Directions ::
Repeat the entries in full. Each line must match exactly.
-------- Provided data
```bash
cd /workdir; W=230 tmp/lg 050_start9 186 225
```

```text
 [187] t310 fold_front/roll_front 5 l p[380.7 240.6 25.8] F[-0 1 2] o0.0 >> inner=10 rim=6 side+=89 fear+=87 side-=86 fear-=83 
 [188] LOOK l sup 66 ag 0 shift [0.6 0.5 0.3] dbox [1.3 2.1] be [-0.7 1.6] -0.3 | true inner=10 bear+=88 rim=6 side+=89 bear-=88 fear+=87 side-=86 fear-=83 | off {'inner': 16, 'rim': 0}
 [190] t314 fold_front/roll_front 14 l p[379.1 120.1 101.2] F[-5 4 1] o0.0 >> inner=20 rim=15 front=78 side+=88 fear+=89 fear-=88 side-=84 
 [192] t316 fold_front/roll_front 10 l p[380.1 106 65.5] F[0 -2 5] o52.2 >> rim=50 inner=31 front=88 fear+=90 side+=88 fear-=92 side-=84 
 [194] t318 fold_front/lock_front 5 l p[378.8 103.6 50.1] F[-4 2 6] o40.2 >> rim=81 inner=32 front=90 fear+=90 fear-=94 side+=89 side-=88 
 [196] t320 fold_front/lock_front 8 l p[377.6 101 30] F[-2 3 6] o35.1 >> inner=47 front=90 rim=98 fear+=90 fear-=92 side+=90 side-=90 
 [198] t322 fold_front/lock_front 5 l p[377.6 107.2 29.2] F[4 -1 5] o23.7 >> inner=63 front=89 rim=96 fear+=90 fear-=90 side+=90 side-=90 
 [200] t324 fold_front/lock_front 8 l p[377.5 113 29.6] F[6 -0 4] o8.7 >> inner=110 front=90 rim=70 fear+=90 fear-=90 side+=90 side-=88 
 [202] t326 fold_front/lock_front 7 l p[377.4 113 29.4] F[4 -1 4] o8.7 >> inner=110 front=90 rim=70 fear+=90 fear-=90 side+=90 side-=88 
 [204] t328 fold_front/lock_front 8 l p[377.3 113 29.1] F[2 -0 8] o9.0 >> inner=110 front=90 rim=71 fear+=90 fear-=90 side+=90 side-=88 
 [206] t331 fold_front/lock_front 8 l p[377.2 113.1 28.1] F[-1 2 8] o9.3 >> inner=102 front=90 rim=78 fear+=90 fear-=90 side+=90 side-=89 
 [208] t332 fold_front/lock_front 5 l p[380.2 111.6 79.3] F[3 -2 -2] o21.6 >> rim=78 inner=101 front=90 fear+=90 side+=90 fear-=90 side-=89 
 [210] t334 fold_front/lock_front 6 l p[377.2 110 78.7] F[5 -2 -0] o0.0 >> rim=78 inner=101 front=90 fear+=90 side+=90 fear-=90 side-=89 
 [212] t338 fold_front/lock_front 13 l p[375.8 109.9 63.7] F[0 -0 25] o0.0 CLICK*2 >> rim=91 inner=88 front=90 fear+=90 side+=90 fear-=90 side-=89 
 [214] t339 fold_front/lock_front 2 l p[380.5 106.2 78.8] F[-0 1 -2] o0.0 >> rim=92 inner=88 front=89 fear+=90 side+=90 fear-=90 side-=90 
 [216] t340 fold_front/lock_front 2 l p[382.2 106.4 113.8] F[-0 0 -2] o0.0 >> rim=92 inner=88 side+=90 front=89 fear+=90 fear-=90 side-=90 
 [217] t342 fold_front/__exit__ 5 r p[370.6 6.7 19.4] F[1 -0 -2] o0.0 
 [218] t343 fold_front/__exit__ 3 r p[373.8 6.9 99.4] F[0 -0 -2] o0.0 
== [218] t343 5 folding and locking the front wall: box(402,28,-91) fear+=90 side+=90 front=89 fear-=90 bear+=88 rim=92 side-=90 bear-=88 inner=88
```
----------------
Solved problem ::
```bash
cd /workdir; W=230 tmp/lg 050_start9 186 225
```

```text
 [187] t310 fold_front/roll_front 5 l p[380.7 240.6 25.8] F[-0 1 2] o0.0 >> inner=10 rim=6 side+=89 fear+=87 side-=86 fear-=83 
 [188] LOOK l sup 66 ag 0 shift [0.6 0.5 0.3] dbox [1.3 2.1] be [-0.7 1.6] -0.3 | true inner=10 bear+=88 rim=6 side+=89 bear-=88 fear+=87 side-=86 fear-=83 | off {'inner': 16, 'rim': 0}
 [190] t314 fold_front/roll_front 14 l p[379.1 120.1 101.2] F[-5 4 1] o0.0 >> inner=20 rim=15 front=78 side+=88 fear+=89 fear-=88 side-=84 
 [192] t316 fold_front/roll_front 10 l p[380.1 106 65.5] F[0 -2 5] o52.2 >> rim=50 inner=31 front=88 fear+=90 side+=88 fear-=92 side-=84 
 [194] t318 fold_front/lock_front 5 l p[378.8 103.6 50.1] F[-4 2 6] o40.2 >> rim=81 inner=32 front=90 fear+=90 fear-=94 side+=89 side-=88 
 [196] t320 fold_front/lock_front 8 l p[377.6 101 30] F[-2 3 6] o35.1 >> inner=47 front=90 rim=98 fear+=90 fear-=92 side+=90 side-=90 
 [198] t322 fold_front/lock_front 5 l p[377.6 107.2 29.2] F[4 -1 5] o23.7 >> inner=63 front=89 rim=96 fear+=90 fear-=90 side+=90 side-=90 
 [200] t324 fold_front/lock_front 8 l p[377.5 113 29.6] F[6 -0 4] o8.7 >> inner=110 front=90 rim=70 fear+=90 fear-=90 side+=90 side-=88 
 [202] t326 fold_front/lock_front 7 l p[377.4 113 29.4] F[4 -1 4] o8.7 >> inner=110 front=90 rim=70 fear+=90 fear-=90 side+=90 side-=88 
 [204] t328 fold_front/lock_front 8 l p[377.3 113 29.1] F[2 -0 8] o9.0 >> inner=110 front=90 rim=71 fear+=90 fear-=90 side+=90 side-=88 
 [206] t331 fold_front/lock_front 8 l p[377.2 113.1 28.1] F[-1 2 8] o9.3 >> inner=102 front=90 rim=78 fear+=90 fear-=90 side+=90 side-=89 
 [208] t332 fold_front/lock_front 5 l p[380.2 111.6 79.3] F[3 -2 -2] o21.6 >> rim=78 inner=101 front=90 fear+=90 side+=90 fear-=90 side-=89 
 [210] t334 fold_front/lock_front 6 l p[377.2 110 78.7] F[5 -2 -0] o0.0 >> rim=78 inner=101 front=90 fear+=90 side+=90 fear-=90 side-=89 
 [212] t338 fold_front/lock_front 13 l p[375.8 109.9 63.7] F[0 -0 25] o0.0 CLICK*2 >> rim=91 inner=88 front=90 fear+=90 side+=90 fear-=90 side-=89 
 [214] t339 fold_front/lock_front 2 l p[380.5 106.2 78.8] F[-0 1 -2] o0.0 >> rim=92 inner=88 front=89 fear+=90 side+=90 fear-=90 side-=90 
 [216] t340 fold_front/lock_front 2 l p[382.2 106.4 113.8] F[-0 0 -2] o0.0 >> rim=92 inner=88 side+=90 front=89 fear+=90 fear-=90 side-=90 
 [217] t342 fold_front/__exit__ 5 r p[370.6 6.7 19.4] F[1 -0 -2] o0.0 
 [218] t343 fold_front/__exit__ 3 r p[373.8 6.9 99.4] F[0 -0 -2] o0.0 
== [218] t343 5 folding and locking the front wall: box(402,28,-91) fear+=90 side+=90 front=89 fear-=90 bear+=88 rim=92 side-=90 bear-=88 inner=88
```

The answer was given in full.